Ja, habe sicher einige 100 verbaut und konfiguriert.
>
> Neu sind die Dinger ziemlich teuer (ab 1000,-), gebraucht gibt es sie ab
> ca. 100,-
Tja 100 Euro Edelschrott, haben einen ganze Gittebox voll entsorgt, weil 
die alten Terminals keine Zulassung mehr haben und gegen neue getauscht 
werden.

Kannst Dir mal ausrechnen, was solche Umrüstungen Tankstellenbesitzer 
mit Tankautomaten gekostet haben...

>
> Das Problem ist, dass diese Reader ja aus Sicheheitsgründen gut
> gekapselt sind und ziemlich selbständig arbeiten. Lediglich den zu
> bestätigenden Betrag kann man dokumentiert z.B. über Seriell einspielen.
Das ist auch Sinn und Zweck der Übung.


>
> Und dann der Zahlungsdienstleister. Wie geht das bei einem gebrauchten
> Gerät, kann man die Anbindung an die Bank bzw. einen Dienstleister
> irgendwie selber konfigurieren, Server und Passworte eintragen?
Du kannst da sogut wie garnix konfigueriern, die Firmware ist für den 
jeweiligen Provider fix.

Frank E. schrieb:
> Nachtrag:
>
> Da wäre noch die Idee, eines der - auch neu - wesentlich preiswerteren
> EC-Terminals mit Kassenanschluss (zur Vorgabe des Zahlbetrages) für den
> Ladentisch so hinter einer Plastik/Metall-Konstruktion zu verbauen, dass
> der Kunde nur noch den Kartenschlitz, die Zifferntasten und
> Abbruch/Bestätigungstaste erreichen kann.
Genau das machst mal, die haben keine Zulassung für den Outdoorbetrieb 
und wenn da dann was passiert, dann bist Du sowas von dran...
>
> Das sollte mit einer gelaserten Metallplatte und ein paar "Blenden" aus
> dem 3D-Drucker durchaus möglich sein ...
Darum sieht man solche Lösungen überall?

Das ist kein MC-Donald's SB-Automat, ein Waschautomat steht draußen ohne 
Aufsicht,


Frank E. schrieb:
> Sowas ist gemeint:
> https://www.telecash.de/produkte-services/terminals/automaten/opp-c60/
>
> Aber eben nicht gerade preiswert.
Nöm die verdienen so Ihr Geld
>
> Der Automat soll für eine Selbstbedienungs-Autowaschanlage nach
> Programmwahl und Bezahlung Zettel ("Coupons") mit Zifferncodes
> auswerfen.
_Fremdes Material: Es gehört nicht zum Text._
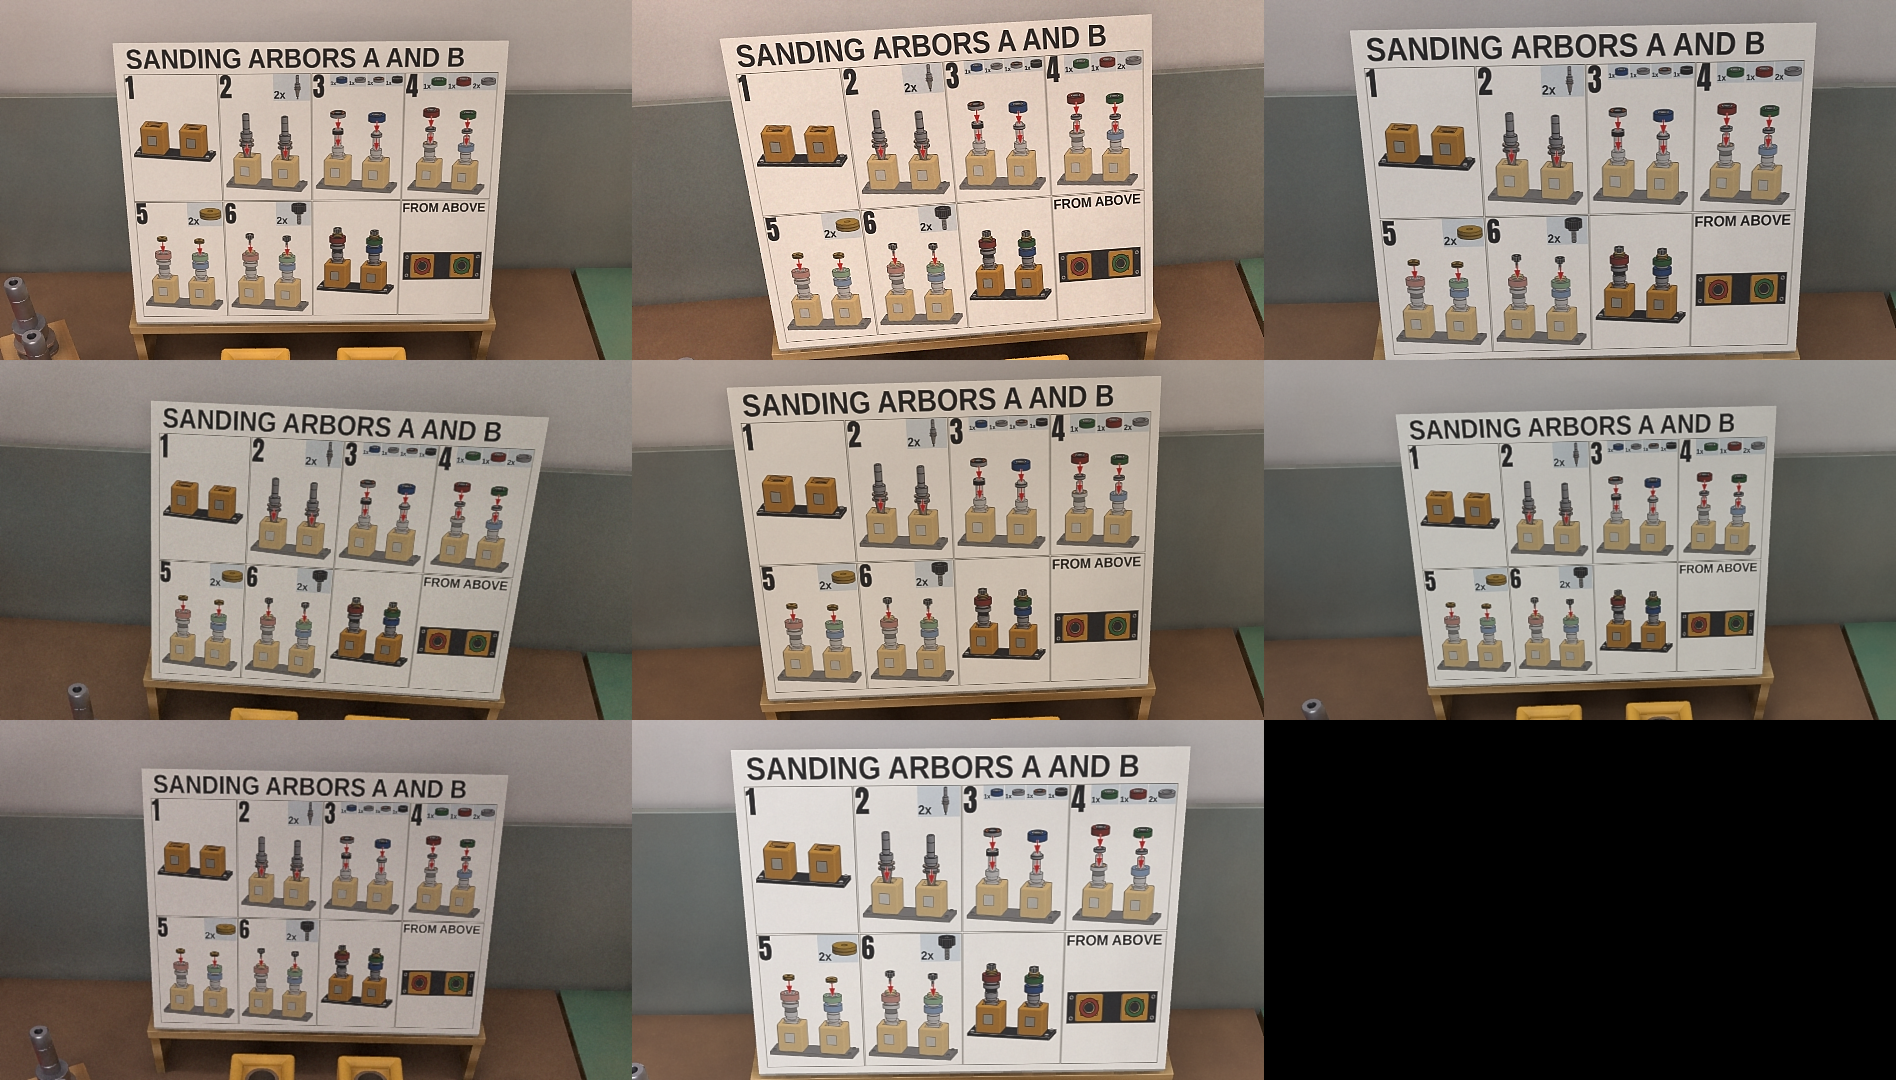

Natürlich gibt es auch vom Herstller der Waschanlage einen
> Automaten, der kostet aber schlappe 17.000,- und bindet den Betreiber an
> einen Bezahldinst, der 2,5% abzockt.
Naja Du machst ja bekanntlich alles aus Nächstenliebe...

Die müssen halt auch Entwickeln und haben Kosten.
>
> Also sieht man sich nach Alternativen um, von denen Selberbauen eine
> ist: Ein MC mit Display, einige vandalenfeste Taster zur Wahl des
> Wachprogrammes, ein Bondrucker und der (gebrauchte) EC-Reader in einem
> Edelstahl-Gehäuse vom Örtlichen Metallbauer kommen zusammen auf weniger
> als 1000,-
Jaja und Du arbeitest für lau und die ganze Implementierung und 
Zertifizierung machst Du auch umsonst.

Träum mal weiter.

Wenn ein stinknormaler Handwerker irgendwo 8h werkelt, dann kostet das 
allein zw. 400 und 500 Euro.


>
> Bleibt das Problem der Konfiguration/Anbindung des (gebrauchten)
> Kartenlesers ...
Siehe ganz oben.


Ich finde es immer wieder interessant, wie Du Projekte an Land ziehtst, 
von denen Du keine Ahnung hast und dan im Forum nach Hilfe fragst.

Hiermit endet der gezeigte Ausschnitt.